Pendant ce temps, la bête à nos pieds a avancé sa truffe. « Méditerranée, mon sang » sera ta phrase dès la première sardine. Peu importe aujourd’hui de savoir si elles proviennent des mers ou des océans. Ceci, plutôt : depuis tout à l’heure, une main vieille lâche des mouchoirs de papier depuis la fenêtre. Elle dégaine curieusement ses pétales de Kleenex. On distingue le visage au bout de la main, tout occupé à cette affaire de mouchoirs au vent… Je ne sais pas si c’est à ce moment-là ou plus tard, mais ce profil penché fait ressurgir à présent celui d’une autre grand-mère portugaise, aperçue lors d’un précédent voyage dix ans plus tôt, convoquée elle aussi par une mission de premier ordre qui la faisait marmonner, à demi cachée par un rideau, jusqu’à ce que, me voyant passer, elle me prenne à témoin derrière ses culs de bouteille, et brandisse par la fenêtre entrouverte son ouvrage en cours : un napperon brodé.

La placette sans fontaine de la Rua Vicente Borga est occupée à rompre les têtes de sardines. Quelqu’un amène enfin son repas à la vieille dame, alors le bras peut retourner à l’intérieur avec le reste des mouchoirs. Pendant quelques minutes, il n’y aura plus que des éclats envoyés avec l’œil pour attester combien elles sont juteuses, spéciales, exquises, sans écailles ou presque, et imbibées de tout un quartier – un village ? – passé par là au bon moment pour les retourner sur la braise en un geste qu’on aimerait nommer, mais qui n’est peut-être rien d’autre qu’une douce manie.

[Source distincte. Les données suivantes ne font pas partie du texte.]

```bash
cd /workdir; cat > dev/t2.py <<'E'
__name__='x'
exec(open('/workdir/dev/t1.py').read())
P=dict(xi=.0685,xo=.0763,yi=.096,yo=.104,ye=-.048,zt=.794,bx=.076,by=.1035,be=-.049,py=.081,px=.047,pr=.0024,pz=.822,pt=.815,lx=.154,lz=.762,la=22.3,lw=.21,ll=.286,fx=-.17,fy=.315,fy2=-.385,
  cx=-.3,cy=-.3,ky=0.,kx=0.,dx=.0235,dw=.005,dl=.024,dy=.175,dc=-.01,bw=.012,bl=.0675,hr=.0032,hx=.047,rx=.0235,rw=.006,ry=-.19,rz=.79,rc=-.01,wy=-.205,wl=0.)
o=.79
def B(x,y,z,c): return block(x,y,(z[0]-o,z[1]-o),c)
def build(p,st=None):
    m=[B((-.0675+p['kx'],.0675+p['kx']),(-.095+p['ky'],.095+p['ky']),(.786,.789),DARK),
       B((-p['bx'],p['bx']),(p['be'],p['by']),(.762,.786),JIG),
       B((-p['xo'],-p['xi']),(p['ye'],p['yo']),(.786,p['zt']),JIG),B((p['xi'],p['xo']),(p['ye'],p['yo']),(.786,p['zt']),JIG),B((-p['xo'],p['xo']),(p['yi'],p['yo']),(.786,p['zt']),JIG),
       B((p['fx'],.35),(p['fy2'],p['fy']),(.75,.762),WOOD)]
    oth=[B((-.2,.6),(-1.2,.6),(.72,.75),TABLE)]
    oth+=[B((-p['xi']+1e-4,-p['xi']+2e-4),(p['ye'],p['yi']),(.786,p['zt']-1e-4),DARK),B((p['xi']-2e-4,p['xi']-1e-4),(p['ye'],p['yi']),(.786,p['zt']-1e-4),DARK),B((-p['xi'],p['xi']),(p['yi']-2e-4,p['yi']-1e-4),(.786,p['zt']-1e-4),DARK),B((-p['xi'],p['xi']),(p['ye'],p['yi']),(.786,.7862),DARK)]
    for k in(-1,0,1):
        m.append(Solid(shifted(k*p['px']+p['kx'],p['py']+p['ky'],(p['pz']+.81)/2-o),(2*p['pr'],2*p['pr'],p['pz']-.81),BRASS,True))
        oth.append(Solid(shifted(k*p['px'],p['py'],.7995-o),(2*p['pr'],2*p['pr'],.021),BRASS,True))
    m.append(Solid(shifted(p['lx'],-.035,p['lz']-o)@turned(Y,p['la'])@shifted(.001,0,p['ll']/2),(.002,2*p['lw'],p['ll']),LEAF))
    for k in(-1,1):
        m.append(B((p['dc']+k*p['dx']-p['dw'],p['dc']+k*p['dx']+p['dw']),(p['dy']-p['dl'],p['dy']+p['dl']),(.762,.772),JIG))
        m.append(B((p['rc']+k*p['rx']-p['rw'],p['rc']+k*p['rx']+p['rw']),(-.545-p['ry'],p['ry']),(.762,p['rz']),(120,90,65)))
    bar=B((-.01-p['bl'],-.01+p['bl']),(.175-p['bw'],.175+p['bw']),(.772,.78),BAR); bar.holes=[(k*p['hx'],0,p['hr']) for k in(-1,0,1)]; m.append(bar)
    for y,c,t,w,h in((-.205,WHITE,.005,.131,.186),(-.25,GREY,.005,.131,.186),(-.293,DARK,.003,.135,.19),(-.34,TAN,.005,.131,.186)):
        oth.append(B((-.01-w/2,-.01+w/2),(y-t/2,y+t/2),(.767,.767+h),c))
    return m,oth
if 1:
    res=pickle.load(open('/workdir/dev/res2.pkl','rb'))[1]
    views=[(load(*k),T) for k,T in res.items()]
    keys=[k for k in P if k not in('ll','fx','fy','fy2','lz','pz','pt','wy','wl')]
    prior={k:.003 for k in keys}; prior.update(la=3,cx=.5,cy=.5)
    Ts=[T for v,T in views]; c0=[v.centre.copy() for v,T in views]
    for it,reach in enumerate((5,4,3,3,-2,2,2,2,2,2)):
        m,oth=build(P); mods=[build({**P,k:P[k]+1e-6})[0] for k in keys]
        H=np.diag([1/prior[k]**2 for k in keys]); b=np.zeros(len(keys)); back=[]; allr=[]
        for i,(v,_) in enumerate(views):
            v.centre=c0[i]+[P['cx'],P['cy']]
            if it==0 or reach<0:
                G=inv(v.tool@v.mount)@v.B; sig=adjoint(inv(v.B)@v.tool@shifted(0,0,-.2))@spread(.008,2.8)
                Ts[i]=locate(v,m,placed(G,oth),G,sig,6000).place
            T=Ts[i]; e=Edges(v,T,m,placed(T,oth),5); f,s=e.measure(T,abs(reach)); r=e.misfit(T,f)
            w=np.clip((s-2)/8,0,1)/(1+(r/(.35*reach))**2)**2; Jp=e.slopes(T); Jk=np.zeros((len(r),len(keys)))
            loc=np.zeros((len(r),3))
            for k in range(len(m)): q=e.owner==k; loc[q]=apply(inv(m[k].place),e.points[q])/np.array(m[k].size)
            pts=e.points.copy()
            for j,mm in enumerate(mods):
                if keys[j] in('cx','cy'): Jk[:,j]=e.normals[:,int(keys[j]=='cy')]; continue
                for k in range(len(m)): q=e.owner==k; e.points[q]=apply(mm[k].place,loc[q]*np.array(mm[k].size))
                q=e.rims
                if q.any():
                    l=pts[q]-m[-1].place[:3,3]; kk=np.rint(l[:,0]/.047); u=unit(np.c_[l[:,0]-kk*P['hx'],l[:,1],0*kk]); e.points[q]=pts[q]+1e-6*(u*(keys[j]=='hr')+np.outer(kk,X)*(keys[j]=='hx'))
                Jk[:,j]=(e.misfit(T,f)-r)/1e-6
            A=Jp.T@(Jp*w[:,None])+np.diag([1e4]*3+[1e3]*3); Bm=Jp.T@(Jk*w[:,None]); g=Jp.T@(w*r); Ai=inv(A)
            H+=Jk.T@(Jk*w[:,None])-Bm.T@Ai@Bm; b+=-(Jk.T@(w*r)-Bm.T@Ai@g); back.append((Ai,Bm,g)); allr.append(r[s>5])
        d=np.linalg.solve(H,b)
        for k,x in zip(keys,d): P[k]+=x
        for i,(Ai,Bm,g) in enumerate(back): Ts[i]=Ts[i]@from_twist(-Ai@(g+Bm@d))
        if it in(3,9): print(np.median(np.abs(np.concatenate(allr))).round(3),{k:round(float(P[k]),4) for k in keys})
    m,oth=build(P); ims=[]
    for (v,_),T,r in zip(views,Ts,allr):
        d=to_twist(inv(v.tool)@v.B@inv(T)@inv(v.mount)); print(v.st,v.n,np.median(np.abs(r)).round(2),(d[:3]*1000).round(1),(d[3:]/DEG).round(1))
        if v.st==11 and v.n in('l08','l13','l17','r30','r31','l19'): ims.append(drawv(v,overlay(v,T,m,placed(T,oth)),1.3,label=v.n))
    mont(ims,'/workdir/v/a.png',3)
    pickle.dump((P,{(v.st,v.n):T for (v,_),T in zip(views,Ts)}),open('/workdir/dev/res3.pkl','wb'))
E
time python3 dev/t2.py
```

La coupelle en métal déborde à présent de noyaux d’olives et d’armatures luisantes enchâssées aux coques de citrons. Dans ce faux miroir de table, j’interroge ce qui a su si bien aiguillonner nos pas jusqu’ici. La table pliante en dévers ? La grande fresque aux coutumes ? La langue pendue du chien qui disait d’approcher ? Les suintements du poisson ? Les airs de guinguette colombienne, corse ou valaisanne, de baptême ou de Saint-Antoine ? Cette faim montée d’un coup ? Peu importe l’exactitude. Ce paysage-ci a fait mouche, indélébile. Nous y sommes entrés, pareils aux convives furtifs d’une fête qui, de toute évidence, ne nous était pas destinée. Aujourd’hui encore, je me demande pourtant si j’en suis sortie ; s’il se peut qu’une fois entré dans la fresque, même repu, on puisse en sortir. Ou si, en retour, elle ne m’a pas ingurgitée, incorporée, comme une autre de ces gerçures vivantes qui s’enduisent à jamais de chairs fraîches, de nouveaux témoins, anecdotes et fantasmes.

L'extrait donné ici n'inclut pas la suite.